Continuing my exploration of Joni Mitchell’s career, I’ve arrived at her sixth album, 1974’s classic Court and Spark. This remains Mitchell’s most popular album. It reached #1 in her native Canada and #2 in the United States.
This is also the first album where Mitchell utilizes the vocal tic that long turned me off of her music. On several of these tracks, she slides her voice in a way that reminds me of Dory’s whalespeak in Finding Nemo and totally loses me.
It’s funny how the first Mitchell album I’ve resisted is her most famous, similar to my new appreciation of the Eagles save for Hotel California.
The parts of Court and Spark that don’t get vocally cringey are quite good, with her increasing interest in jazz fusing nicely with her folk/pop sensibility. This is a confident, creative and fun album.
After a week where Mitchell could do no wrong, I’m not thrilled to feel let down by an album considered by many her best. But I’m hoping the vocals here aren’t typical of the rest of her discography.
That said, today’s SOTD — ‘Help Me’ — is a brilliant song, and her biggest hit (it made it to #7 on Billboard’s Hot 100, her only top ten showing).
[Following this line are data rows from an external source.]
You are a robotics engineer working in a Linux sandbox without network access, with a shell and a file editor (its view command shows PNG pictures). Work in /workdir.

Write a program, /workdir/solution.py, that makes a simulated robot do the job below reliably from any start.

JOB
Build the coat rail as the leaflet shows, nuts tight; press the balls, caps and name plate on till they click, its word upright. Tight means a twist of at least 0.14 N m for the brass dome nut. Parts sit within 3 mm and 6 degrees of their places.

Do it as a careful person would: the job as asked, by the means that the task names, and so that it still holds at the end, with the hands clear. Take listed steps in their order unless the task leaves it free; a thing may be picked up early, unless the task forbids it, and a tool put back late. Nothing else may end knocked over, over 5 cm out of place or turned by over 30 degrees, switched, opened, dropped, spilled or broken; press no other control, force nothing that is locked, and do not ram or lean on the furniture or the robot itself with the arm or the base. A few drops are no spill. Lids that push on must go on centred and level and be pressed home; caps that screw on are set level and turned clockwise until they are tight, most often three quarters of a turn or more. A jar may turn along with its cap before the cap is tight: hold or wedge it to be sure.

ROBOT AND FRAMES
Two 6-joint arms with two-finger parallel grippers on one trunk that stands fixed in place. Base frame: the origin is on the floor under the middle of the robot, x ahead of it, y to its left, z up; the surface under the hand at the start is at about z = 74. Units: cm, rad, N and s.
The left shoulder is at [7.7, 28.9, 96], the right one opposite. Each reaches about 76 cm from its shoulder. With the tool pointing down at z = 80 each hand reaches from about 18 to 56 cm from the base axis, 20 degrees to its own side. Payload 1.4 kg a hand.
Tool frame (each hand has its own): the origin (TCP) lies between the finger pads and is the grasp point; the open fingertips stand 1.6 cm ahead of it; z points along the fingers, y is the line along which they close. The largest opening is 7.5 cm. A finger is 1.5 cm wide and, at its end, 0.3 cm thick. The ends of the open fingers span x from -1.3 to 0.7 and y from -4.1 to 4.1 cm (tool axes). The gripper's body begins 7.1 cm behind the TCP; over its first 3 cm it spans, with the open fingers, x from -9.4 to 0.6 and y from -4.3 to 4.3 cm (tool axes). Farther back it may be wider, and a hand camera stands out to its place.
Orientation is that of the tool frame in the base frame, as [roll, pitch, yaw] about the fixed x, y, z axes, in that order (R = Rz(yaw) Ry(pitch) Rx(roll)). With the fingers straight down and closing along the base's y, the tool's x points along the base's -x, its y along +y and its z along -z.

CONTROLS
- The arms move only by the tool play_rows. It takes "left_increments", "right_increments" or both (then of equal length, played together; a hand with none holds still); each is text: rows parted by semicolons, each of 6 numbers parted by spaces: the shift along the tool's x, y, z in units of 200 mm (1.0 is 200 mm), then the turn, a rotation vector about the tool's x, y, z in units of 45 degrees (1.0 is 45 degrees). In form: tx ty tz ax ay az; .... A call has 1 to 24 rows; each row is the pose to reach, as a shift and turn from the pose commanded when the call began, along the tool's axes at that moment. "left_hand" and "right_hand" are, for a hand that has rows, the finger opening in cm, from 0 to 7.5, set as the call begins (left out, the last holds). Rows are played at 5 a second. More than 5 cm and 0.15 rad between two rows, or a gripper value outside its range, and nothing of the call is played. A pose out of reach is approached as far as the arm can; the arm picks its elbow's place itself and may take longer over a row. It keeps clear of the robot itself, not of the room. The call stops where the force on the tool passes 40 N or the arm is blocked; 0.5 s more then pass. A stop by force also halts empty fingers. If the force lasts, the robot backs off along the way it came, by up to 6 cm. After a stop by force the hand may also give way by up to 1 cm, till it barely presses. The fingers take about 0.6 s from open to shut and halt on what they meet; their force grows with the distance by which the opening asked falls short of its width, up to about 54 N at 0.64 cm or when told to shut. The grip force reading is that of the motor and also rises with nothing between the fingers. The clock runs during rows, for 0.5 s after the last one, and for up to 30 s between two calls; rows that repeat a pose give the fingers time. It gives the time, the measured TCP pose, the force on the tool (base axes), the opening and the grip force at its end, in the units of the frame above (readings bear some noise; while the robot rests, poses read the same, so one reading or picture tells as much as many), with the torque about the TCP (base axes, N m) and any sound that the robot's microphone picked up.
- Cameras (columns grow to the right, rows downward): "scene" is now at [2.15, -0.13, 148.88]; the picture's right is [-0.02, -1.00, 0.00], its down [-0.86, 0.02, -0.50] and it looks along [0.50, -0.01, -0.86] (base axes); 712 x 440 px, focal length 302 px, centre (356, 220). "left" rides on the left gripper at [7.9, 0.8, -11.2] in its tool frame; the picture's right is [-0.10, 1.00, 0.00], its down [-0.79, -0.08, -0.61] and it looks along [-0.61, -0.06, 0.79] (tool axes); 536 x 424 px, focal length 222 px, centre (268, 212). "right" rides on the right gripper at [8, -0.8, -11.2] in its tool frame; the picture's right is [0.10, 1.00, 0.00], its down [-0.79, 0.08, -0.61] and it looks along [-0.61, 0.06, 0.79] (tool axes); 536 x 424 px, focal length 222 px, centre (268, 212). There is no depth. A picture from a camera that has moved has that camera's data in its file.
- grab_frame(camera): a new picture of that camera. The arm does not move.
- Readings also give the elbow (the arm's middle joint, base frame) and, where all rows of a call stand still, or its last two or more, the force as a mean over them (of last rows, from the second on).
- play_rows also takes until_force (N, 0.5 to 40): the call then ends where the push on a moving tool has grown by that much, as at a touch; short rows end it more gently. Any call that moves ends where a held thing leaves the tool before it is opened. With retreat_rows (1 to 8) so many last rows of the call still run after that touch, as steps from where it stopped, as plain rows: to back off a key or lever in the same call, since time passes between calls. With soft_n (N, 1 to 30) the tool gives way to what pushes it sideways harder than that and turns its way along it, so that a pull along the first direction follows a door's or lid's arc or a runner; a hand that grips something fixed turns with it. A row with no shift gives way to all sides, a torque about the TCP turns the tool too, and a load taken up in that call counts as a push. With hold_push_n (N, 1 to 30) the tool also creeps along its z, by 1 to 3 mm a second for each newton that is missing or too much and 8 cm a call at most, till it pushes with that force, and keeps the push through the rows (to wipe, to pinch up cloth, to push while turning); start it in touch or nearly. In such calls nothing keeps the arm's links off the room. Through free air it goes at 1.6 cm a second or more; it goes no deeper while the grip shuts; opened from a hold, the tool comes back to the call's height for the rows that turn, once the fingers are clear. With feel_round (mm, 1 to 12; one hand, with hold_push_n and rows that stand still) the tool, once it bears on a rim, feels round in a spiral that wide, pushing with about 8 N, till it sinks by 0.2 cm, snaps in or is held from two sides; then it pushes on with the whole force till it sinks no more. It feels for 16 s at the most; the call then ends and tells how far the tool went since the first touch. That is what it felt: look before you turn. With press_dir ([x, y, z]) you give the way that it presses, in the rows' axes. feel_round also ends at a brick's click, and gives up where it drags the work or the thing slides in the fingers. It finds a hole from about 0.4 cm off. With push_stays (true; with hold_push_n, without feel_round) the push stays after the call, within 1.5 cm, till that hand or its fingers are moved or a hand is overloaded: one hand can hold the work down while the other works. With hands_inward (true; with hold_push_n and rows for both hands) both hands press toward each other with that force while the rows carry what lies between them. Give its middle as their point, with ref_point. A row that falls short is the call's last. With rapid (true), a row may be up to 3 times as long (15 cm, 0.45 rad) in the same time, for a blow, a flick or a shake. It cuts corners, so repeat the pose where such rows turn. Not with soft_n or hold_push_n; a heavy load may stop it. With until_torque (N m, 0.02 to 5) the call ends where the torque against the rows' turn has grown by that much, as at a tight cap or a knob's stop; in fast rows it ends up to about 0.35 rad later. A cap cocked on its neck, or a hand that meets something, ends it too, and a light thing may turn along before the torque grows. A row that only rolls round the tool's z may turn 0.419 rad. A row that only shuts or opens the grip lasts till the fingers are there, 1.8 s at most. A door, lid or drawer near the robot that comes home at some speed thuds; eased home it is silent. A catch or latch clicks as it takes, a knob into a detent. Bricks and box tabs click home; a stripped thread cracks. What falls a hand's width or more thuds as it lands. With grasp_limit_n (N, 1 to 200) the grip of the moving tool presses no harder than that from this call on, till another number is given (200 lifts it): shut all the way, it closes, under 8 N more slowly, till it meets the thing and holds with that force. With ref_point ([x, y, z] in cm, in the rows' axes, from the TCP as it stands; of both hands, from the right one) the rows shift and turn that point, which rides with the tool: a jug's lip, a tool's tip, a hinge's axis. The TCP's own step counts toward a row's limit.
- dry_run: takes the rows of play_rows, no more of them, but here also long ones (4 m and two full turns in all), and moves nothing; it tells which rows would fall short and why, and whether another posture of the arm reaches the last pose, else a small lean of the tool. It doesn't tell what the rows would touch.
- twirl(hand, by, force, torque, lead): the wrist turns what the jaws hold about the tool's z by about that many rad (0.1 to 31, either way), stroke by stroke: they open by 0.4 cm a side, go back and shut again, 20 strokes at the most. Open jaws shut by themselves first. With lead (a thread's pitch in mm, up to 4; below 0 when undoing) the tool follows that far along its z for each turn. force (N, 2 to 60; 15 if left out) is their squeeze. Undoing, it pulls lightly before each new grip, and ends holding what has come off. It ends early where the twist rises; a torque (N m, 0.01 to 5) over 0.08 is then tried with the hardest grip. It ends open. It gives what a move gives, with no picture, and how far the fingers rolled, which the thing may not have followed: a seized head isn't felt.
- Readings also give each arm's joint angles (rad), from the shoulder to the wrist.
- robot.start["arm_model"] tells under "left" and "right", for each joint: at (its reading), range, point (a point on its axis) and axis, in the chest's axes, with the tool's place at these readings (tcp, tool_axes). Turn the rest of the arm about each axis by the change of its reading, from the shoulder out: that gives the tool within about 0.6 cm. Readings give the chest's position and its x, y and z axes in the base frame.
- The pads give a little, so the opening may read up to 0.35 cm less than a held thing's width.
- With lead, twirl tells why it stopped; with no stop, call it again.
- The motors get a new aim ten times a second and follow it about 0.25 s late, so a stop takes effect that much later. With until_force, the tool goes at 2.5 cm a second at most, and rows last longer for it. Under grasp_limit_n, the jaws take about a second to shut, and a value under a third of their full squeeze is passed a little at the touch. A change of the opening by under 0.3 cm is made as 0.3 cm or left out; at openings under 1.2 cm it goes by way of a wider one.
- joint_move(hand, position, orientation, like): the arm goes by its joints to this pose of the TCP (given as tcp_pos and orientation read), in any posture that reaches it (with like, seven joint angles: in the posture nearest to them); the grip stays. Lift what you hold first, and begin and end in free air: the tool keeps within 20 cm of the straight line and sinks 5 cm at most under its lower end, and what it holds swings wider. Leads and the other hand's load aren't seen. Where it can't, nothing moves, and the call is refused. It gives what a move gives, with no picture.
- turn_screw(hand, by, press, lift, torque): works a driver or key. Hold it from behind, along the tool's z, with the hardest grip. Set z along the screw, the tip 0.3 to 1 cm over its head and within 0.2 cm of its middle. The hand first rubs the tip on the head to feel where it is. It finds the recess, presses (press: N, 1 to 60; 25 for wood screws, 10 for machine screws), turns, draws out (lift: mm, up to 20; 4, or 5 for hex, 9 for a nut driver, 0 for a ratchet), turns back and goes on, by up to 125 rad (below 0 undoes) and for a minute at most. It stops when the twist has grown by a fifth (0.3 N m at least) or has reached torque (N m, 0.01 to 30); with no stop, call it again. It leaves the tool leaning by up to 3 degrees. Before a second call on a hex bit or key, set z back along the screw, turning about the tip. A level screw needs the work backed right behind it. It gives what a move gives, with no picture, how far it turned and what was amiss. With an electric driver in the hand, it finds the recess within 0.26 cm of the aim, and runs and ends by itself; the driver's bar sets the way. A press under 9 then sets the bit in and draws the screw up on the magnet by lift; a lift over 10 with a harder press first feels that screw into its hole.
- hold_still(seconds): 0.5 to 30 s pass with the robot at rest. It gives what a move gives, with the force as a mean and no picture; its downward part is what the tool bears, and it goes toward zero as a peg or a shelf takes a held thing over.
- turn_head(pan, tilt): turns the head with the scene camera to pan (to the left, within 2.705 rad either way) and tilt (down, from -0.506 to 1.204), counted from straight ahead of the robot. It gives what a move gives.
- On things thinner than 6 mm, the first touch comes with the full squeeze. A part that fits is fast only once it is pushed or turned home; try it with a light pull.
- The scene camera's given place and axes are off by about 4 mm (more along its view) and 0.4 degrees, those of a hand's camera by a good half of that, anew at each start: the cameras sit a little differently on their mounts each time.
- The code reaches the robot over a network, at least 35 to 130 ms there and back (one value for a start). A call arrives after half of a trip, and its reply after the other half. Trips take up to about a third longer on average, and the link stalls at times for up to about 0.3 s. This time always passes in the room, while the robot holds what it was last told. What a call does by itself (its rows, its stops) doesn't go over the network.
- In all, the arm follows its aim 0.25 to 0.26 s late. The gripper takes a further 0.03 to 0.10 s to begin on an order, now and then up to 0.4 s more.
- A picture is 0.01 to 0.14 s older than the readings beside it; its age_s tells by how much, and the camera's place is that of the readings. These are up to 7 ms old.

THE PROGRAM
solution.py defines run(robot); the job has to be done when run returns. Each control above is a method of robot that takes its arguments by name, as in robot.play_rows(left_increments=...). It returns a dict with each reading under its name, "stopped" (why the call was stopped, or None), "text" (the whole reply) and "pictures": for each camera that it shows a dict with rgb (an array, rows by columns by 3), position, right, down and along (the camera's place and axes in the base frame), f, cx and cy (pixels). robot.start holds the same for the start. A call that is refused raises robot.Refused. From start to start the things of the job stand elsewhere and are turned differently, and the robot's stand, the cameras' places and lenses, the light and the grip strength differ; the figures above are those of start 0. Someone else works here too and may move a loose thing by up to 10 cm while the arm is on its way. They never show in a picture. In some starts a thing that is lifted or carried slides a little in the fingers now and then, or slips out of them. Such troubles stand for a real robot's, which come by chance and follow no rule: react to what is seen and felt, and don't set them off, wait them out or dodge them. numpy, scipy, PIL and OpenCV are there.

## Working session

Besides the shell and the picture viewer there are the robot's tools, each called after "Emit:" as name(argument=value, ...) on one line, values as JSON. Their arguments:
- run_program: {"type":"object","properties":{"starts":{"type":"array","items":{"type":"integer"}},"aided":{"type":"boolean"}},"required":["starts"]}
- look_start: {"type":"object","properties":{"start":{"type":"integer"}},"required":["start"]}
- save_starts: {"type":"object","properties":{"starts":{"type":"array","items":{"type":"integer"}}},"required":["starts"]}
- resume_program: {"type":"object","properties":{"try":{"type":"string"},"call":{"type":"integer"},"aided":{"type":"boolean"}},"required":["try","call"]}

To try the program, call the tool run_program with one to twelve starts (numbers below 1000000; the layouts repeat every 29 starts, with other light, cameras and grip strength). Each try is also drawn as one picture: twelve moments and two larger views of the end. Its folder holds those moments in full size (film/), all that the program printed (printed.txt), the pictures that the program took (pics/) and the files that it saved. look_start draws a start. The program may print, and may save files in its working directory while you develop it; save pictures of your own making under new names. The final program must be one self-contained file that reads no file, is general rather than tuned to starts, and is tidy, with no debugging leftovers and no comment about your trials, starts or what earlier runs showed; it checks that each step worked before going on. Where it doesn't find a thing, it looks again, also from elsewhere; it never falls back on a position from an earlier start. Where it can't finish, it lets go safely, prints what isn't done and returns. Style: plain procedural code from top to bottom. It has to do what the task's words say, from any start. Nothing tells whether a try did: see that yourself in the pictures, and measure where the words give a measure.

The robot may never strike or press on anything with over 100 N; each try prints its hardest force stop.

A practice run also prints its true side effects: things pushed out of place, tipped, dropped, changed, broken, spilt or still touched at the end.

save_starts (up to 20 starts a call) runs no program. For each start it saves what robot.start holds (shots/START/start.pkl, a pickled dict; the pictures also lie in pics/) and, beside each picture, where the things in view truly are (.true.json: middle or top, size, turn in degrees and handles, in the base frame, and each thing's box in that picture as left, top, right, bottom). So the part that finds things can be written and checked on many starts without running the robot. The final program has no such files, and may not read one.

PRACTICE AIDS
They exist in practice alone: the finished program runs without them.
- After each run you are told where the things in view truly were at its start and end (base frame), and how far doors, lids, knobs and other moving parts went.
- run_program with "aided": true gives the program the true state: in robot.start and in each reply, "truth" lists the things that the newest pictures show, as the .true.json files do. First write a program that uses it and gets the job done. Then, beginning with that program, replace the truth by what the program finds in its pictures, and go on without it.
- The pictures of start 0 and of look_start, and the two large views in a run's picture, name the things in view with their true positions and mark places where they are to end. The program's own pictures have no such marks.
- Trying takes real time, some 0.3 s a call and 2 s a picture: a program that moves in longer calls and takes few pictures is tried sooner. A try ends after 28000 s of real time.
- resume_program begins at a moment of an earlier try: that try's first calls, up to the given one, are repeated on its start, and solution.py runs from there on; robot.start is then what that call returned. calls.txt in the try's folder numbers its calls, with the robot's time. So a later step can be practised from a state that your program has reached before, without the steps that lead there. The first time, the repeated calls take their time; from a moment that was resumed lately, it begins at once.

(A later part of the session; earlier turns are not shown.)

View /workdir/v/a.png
The first time I heard about this track was when Prince name-drops (and sings) it in his wonderful ‘Ballad of Dorothy Parker.’
Help me, I think I’m falling in love again
When I get that crazy feeling, I know I’m in trouble again
I’m in trouble ’cause you’re a rambler and a gambler
And a sweet taIking ladies man and you love your lovin’
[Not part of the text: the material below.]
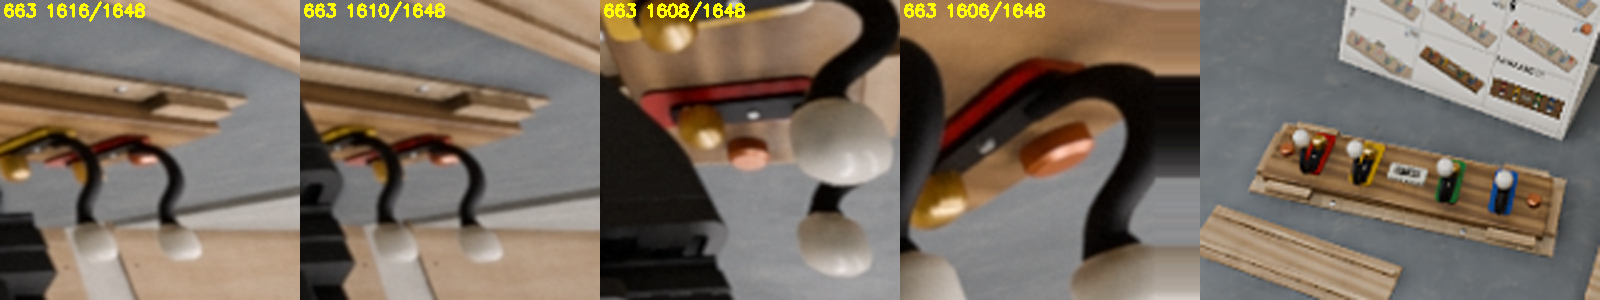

But not like you love your freedom
[Verse 2]
Help me, I think I’m falling in love too fast
It’s got me hoping for the future and worrying about the past
‘Cause I’ve seen some hot hot blazes
Come down to smoke and ash
We love our lovin’ but not like we love our freedom
[Verse 3]
Didn’t it feel good, we were sitting there talking
Or lying there not talking, didn’t it feel good
You dance with the lady with the hole in her stocking
Didn’t it feel good
Didn’t it feel good
[Verse 4]
Help me, I think I’m falling in love with you
Are you going to let me go there by myself
That’s such a lonely thing to do
Both of us flirting around flirting and flirting, hurting too
We love our lovin’ but not like we love our freedom
This is the album of Mitchell of which I am most familiar, partially because of today’s hit SOTD, partially because my sister often played it when I was a kid and partially because it became my first and only Mitchell CD in my music collection in college.
I was hoping that, with this deep dive, you would realize you were unnecessarily turned off by Mitchell’s signature sliding vocal style (and, yes, it’s an intentional jazzy slide, not a vocal tic), but, much like you can’t seem to get past Henley’s clipped vocal style on “Hotel California,” some pet peeves never fade.
That sliding vocal style, by the way, serves songs like the wonderful “Free Man in Paris” quite well.
So just what is a sliding vocal style?
There are lots of examples in this song, starting at :28. She slides from one note to the next.
One of my favorite lyrics is “are you going to let me go there by myself? That’s such a lonely thing to do. The jewel in this today for me is The Ballad of Dorothy parker which was utterly delightful. Who knew that prince and I shared a love for her urbane, wry wit and light verse?